Vectors of length two, like expand = c('1mm', '2mm'), are recycled: The beginning of each axis is expanded by 1 millimeter. The end of each axis is expanded by 2mm. (Example 3)

Named lists can be more precise. expand = list(x = c('1mm', '0.5mm'), y = c('0.25mm', '1mm')). Applies the vectors to expand the corresponding axis. (Example 4)

Using exclam input the side of the axis must not be specified as the axis is fixed as a whole. E.g expand = list(x = '1mm!', y = '2mm!') results in the same output as expand = list(x = c('1mm!', '1mm!'), y = c('2mm!', '2mm!').

Selection of image annotations with tags

Input for argument tags specifies the tags of interest. Argument test decides about how the specified tags are used to select the image annotations of interest. There are multiple options:

  1. Argument test set to 'any' or 1: To be included, an image annotation must be tagged with at least one of the input tags.

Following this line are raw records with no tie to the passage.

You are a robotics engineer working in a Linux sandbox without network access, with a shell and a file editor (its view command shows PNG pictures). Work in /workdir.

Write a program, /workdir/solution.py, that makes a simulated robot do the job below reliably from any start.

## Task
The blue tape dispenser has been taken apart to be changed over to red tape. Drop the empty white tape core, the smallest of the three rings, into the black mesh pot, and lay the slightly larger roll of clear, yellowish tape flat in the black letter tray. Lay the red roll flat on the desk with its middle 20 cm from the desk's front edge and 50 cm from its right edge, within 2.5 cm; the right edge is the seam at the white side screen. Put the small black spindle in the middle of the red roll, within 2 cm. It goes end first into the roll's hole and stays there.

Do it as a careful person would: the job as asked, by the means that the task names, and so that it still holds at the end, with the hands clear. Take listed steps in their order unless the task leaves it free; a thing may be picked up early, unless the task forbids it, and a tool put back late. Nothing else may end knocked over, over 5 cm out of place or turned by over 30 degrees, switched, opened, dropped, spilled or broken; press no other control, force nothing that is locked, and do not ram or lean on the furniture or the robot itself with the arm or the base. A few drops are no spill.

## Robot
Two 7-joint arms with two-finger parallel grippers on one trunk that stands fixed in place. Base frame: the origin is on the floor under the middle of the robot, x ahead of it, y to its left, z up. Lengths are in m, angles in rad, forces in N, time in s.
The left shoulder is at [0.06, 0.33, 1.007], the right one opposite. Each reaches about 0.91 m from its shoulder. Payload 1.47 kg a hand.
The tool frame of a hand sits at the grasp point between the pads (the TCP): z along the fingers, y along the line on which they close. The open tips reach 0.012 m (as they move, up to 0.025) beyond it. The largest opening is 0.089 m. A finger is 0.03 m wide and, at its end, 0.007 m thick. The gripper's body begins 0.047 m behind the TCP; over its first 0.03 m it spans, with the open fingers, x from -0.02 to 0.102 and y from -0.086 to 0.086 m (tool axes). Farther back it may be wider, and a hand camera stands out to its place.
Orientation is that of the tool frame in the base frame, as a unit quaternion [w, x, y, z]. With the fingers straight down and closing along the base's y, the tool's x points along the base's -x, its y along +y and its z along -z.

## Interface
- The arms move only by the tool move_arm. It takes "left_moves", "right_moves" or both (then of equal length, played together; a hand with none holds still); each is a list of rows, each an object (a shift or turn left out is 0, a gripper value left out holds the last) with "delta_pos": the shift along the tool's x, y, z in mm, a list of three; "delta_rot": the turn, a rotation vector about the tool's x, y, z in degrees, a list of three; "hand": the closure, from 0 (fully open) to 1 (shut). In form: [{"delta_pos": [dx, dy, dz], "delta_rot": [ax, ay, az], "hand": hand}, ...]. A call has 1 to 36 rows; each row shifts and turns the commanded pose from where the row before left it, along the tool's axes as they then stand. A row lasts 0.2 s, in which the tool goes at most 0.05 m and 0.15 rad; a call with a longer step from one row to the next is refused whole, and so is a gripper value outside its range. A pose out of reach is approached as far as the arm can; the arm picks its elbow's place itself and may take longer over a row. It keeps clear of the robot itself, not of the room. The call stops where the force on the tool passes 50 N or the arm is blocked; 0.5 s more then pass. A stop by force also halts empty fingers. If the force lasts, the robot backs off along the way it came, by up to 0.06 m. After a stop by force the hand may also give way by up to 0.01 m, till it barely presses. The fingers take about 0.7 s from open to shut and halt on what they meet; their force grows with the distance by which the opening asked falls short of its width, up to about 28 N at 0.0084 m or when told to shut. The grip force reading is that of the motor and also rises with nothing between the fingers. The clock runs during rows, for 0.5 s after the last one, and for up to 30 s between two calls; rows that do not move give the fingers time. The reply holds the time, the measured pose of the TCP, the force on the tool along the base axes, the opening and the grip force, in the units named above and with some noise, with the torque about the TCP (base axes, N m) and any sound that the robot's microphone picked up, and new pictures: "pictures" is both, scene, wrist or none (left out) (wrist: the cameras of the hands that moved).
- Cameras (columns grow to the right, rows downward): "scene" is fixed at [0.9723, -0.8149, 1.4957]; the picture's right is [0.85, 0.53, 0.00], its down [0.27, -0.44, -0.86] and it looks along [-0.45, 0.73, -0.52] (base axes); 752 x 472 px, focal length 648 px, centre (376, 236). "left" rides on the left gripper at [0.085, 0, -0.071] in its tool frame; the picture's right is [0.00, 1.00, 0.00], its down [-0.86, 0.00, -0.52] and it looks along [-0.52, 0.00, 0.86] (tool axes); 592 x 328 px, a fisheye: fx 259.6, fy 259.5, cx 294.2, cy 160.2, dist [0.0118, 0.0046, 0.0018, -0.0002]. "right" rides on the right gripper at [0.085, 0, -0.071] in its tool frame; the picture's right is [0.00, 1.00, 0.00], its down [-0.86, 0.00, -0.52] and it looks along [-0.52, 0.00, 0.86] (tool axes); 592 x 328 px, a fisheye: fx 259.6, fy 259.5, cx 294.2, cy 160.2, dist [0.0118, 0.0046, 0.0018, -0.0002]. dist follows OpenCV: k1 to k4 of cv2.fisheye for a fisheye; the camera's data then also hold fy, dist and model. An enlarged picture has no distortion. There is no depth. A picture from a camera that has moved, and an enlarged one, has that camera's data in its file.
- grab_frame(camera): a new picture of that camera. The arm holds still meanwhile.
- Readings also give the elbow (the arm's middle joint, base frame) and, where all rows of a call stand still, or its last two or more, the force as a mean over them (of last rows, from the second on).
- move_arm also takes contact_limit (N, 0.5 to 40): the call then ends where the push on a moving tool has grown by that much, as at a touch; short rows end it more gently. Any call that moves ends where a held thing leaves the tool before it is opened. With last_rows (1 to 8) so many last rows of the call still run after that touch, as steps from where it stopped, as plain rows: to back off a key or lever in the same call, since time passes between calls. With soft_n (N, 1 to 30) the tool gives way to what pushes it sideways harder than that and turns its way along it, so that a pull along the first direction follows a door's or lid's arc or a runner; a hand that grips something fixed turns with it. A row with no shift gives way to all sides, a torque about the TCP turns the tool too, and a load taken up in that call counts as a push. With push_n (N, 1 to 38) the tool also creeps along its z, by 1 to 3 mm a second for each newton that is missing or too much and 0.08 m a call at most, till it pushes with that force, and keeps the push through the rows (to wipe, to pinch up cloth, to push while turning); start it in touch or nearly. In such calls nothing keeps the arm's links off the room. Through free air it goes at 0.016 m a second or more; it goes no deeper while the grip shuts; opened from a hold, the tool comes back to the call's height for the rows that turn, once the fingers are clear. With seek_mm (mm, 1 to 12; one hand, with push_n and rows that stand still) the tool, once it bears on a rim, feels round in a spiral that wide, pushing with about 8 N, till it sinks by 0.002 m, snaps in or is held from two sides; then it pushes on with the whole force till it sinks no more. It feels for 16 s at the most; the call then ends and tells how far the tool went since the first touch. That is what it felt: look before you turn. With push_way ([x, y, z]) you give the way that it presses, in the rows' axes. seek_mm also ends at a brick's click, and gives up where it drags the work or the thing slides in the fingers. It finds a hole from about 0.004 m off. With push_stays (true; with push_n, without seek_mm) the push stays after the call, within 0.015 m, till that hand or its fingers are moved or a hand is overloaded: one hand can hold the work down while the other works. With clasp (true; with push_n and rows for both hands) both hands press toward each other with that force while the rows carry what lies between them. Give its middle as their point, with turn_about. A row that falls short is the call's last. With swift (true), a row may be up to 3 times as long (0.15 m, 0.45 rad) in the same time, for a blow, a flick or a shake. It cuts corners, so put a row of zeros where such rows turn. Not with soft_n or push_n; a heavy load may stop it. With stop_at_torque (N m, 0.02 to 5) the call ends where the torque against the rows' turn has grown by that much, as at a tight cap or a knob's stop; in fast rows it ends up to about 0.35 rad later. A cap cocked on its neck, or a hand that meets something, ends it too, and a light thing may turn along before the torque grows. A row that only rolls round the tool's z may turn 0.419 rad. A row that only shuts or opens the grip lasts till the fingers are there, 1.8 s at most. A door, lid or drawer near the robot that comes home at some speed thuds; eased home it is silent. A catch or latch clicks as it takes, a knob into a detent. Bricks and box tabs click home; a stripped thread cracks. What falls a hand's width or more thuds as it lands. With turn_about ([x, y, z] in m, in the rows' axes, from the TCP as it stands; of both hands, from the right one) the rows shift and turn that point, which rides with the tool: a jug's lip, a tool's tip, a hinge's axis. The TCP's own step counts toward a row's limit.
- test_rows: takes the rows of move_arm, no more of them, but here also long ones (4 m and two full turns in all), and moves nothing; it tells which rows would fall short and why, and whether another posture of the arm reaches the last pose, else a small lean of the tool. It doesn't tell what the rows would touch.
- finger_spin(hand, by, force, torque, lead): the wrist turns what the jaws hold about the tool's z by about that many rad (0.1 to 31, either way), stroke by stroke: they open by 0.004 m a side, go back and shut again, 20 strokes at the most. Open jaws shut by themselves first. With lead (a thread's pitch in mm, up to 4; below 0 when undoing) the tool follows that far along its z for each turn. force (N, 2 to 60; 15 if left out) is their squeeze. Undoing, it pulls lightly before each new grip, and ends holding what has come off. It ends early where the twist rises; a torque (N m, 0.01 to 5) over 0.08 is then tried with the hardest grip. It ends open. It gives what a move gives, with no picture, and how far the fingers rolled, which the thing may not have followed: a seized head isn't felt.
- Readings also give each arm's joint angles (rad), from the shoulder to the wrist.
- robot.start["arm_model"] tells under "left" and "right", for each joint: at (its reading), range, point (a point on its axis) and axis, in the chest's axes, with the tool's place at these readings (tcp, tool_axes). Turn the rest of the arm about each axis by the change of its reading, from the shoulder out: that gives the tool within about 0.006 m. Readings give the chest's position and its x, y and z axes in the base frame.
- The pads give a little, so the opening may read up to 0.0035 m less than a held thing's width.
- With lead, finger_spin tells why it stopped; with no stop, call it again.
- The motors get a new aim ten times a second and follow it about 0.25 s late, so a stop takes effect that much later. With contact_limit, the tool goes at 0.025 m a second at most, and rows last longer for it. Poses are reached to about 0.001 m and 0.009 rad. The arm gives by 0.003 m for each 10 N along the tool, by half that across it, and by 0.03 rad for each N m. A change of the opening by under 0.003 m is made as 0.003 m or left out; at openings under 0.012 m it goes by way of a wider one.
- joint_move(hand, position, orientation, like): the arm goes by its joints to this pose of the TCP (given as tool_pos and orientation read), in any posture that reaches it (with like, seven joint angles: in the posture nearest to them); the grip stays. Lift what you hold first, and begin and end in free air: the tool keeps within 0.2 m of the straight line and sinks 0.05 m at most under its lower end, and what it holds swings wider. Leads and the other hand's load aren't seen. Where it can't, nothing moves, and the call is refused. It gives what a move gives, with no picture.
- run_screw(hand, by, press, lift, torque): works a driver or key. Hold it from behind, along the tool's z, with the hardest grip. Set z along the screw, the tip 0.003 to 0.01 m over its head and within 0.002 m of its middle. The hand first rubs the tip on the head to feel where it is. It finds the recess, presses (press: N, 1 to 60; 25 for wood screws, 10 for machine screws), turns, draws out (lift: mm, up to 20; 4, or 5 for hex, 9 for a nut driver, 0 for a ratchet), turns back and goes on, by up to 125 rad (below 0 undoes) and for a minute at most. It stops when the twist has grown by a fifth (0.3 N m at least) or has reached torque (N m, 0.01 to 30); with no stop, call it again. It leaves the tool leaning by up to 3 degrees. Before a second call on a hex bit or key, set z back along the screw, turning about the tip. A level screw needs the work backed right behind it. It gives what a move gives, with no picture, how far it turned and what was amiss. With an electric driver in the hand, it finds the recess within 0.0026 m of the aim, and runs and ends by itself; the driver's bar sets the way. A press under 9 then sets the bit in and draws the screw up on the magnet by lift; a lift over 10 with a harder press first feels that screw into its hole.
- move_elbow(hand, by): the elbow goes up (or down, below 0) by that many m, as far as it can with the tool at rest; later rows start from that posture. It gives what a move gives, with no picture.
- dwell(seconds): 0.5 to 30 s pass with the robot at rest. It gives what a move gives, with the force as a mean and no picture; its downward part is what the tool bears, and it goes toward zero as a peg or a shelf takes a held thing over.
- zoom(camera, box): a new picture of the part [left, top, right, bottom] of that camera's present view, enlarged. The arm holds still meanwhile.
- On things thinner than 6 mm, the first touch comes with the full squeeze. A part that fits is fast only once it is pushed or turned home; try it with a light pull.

  2. Argument test set to 'all' or 2: To be included, an image annotation must be tagged with all of the input tags. Can contain tags that are not specified.

  3. Argument test set to 'identical' or 3: To be included, an image annotation must be tagged with all of the input tags. Can not be tagged with anything else.

  4. Argument test set to not_identical or 4: To be included, an image annotation must not be tagged with the combination of input tags.

  5. Argument test set to 'none' or 5: To be included, an image annotation must not contain any of the input tags.

Note that the filtering process happens after the filtering by input for argument ids. You can first select a group of image annotations by naming their IDs and then select among them via tags and test. If ids is NULL, you select among all image annotations via tags and test. And if tags is also NULL, the function uses all image annoations.